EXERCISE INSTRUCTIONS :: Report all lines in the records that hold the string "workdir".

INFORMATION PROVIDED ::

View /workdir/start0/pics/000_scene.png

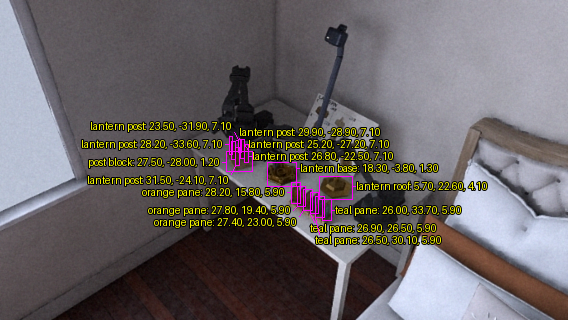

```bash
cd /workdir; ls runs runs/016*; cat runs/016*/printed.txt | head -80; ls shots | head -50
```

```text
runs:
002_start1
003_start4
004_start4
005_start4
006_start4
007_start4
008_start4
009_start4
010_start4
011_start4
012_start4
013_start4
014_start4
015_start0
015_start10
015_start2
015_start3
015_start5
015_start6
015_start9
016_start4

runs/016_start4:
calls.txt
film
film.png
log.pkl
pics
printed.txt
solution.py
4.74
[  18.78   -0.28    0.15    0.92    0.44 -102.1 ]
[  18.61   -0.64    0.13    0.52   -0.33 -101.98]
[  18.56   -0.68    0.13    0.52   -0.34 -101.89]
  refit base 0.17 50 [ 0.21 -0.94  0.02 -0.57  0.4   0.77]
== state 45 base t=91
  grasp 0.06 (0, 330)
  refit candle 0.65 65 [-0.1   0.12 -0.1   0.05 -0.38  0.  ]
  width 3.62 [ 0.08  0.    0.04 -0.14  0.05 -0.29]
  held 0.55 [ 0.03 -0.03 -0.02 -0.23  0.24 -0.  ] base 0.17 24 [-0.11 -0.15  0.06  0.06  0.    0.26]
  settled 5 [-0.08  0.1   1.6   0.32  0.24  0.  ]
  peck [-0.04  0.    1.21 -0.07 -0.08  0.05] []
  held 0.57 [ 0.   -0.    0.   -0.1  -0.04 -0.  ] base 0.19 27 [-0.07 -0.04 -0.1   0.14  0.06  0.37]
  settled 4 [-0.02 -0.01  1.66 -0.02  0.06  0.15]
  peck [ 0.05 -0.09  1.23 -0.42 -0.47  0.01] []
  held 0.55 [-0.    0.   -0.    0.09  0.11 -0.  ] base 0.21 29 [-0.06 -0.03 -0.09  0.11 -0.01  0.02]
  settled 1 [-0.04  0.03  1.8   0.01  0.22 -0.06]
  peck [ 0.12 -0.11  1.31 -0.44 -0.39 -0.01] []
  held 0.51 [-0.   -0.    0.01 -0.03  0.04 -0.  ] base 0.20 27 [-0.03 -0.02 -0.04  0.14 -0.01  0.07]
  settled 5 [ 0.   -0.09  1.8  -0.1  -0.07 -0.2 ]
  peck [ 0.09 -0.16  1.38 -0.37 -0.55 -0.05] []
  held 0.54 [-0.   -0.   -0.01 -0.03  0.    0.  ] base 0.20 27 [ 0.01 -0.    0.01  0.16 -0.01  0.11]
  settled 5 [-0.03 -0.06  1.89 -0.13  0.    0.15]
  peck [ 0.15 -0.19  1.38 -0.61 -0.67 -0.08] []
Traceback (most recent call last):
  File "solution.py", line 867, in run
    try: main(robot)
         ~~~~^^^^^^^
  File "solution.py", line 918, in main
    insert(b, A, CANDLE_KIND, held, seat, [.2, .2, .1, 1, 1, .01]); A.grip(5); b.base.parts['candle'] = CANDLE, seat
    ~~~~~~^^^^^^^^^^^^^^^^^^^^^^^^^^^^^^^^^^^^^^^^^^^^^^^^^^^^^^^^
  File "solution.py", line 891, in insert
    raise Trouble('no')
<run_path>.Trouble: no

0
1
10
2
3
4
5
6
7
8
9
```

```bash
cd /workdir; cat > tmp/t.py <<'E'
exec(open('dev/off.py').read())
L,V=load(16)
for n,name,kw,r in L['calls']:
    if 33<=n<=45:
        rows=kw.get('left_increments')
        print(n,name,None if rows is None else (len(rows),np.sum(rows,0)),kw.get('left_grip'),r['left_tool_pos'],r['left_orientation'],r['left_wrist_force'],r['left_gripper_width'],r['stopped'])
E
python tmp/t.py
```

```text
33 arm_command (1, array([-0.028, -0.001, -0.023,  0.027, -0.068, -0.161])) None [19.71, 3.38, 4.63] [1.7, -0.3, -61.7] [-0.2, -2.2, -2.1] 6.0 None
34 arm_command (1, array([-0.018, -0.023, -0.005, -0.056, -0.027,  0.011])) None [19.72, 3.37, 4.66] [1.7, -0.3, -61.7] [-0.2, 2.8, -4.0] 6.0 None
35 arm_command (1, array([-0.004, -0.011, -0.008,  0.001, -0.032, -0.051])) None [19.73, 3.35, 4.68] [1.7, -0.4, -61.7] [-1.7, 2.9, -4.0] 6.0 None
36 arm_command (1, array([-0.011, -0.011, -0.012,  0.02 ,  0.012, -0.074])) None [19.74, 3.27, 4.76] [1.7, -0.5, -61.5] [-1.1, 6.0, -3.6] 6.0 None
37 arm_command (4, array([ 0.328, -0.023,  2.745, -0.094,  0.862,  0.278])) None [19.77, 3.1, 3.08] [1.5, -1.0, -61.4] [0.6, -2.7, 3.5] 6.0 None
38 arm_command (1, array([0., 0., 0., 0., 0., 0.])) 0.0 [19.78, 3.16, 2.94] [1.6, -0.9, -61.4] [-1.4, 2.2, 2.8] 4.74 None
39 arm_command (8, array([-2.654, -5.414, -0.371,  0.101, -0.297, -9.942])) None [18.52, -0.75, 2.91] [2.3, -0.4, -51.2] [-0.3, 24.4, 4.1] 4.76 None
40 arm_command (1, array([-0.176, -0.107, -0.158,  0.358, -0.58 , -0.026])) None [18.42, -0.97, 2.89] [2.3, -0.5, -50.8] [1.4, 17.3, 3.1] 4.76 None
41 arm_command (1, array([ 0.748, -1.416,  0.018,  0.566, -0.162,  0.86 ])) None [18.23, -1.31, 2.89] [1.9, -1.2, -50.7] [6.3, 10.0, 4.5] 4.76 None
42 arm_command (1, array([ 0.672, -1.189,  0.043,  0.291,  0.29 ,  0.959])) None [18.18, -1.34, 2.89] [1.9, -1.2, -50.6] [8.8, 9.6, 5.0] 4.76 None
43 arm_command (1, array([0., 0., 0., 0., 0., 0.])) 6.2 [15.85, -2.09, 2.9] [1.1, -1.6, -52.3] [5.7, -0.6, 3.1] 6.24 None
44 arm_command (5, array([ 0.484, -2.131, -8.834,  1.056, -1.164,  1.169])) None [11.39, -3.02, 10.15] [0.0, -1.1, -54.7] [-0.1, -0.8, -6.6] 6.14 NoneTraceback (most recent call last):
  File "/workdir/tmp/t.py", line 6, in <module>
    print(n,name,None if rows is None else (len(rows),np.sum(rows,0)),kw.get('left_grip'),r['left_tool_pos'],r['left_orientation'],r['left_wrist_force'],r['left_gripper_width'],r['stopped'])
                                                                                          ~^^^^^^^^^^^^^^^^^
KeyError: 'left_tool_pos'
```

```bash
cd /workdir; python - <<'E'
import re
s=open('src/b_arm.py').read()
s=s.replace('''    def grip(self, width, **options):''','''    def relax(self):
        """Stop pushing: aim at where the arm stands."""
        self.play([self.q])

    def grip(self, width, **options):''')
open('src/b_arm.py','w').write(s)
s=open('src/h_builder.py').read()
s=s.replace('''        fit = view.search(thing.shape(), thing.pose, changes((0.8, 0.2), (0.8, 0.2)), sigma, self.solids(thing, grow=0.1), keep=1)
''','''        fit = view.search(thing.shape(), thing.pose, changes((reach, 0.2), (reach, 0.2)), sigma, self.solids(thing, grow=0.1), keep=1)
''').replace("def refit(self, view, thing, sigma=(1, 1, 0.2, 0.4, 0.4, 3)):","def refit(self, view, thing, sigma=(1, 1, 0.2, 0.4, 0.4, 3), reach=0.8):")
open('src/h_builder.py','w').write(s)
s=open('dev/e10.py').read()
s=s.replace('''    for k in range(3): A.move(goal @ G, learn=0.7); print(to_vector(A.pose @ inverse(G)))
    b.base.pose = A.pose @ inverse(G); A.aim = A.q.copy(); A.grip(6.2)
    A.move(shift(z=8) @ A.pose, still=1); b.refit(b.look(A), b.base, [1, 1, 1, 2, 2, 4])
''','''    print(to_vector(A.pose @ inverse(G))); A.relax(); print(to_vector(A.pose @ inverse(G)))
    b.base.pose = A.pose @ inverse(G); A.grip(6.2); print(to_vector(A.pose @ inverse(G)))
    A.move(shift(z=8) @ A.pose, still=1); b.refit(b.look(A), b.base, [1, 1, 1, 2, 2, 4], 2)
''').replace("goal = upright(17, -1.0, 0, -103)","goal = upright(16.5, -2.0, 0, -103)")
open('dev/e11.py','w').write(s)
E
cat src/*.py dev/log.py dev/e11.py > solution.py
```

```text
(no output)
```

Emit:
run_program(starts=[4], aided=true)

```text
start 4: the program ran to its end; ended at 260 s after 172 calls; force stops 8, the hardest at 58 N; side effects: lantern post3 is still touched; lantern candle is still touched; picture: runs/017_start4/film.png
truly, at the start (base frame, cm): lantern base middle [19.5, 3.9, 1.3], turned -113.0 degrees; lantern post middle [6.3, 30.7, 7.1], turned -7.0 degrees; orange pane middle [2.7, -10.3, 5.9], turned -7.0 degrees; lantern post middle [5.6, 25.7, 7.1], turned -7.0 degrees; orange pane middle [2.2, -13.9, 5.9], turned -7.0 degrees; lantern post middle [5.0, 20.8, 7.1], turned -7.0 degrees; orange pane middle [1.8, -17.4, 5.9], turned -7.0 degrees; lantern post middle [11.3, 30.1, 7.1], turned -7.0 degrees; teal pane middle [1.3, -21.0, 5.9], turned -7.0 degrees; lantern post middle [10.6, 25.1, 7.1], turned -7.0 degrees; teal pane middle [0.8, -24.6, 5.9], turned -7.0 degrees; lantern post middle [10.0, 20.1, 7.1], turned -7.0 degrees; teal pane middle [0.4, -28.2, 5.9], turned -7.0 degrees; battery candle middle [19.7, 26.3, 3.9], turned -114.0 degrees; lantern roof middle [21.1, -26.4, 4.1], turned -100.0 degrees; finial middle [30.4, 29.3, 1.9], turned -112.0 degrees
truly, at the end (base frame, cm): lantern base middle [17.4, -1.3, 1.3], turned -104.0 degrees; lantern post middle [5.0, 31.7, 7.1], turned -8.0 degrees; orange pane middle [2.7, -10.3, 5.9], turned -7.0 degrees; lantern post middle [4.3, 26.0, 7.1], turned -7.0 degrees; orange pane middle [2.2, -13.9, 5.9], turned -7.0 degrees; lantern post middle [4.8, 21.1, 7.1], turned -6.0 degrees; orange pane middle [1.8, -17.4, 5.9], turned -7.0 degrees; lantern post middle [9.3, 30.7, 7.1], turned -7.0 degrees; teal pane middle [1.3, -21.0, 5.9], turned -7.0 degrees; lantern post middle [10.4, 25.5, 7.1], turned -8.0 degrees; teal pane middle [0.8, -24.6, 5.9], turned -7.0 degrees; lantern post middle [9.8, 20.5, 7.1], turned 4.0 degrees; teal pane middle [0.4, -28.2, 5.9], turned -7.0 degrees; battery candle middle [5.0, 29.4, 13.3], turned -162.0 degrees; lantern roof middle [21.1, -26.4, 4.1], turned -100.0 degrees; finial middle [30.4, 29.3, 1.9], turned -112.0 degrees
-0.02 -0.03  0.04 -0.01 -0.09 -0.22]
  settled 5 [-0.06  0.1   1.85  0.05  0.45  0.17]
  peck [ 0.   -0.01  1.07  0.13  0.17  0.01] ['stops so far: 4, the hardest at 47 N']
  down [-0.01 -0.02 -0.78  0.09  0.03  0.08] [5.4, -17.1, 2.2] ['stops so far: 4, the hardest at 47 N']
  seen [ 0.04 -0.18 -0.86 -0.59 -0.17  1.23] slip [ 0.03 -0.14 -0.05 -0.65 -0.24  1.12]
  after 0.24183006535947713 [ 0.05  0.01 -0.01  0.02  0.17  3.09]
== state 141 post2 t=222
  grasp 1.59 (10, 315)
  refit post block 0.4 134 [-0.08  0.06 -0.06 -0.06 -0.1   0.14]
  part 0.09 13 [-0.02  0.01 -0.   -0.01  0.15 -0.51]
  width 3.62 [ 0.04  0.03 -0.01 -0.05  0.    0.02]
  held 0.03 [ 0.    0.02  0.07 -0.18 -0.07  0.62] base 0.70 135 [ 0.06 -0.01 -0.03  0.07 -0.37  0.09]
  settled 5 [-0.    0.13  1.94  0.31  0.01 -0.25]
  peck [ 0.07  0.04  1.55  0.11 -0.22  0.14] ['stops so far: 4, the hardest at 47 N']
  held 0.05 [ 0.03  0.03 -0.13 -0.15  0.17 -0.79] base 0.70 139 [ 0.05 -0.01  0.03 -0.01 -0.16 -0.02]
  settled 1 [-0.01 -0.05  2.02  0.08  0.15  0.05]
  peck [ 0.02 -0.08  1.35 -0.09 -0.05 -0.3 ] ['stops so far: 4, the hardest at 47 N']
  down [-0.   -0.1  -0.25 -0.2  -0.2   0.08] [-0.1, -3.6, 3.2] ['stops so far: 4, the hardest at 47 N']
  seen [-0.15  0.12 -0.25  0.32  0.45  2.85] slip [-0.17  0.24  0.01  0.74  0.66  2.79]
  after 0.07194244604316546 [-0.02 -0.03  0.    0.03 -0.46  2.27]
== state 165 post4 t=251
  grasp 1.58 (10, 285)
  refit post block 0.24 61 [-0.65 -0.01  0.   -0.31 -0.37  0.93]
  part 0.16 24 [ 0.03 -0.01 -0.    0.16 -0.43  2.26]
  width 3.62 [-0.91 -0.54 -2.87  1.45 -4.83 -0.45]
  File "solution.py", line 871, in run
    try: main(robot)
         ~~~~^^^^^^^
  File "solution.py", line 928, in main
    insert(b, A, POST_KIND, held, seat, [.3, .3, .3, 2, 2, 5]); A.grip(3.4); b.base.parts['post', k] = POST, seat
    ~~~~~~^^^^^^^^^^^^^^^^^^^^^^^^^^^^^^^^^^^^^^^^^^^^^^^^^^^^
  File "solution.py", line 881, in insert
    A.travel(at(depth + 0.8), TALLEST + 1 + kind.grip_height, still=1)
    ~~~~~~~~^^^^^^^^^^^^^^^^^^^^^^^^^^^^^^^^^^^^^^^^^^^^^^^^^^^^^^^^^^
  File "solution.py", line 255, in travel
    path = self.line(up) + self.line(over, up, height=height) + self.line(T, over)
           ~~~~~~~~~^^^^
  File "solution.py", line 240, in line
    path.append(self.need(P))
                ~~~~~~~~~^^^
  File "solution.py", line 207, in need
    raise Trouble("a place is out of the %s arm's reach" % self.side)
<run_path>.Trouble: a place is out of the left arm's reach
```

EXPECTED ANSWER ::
View /workdir/start0/pics/000_scene.png
cd /workdir; ls runs runs/016*; cat runs/016*/printed.txt | head -80; ls shots | head -50
cd /workdir; cat > tmp/t.py <<'E'
  File "/workdir/tmp/t.py", line 6, in <module>
cd /workdir; python - <<'E'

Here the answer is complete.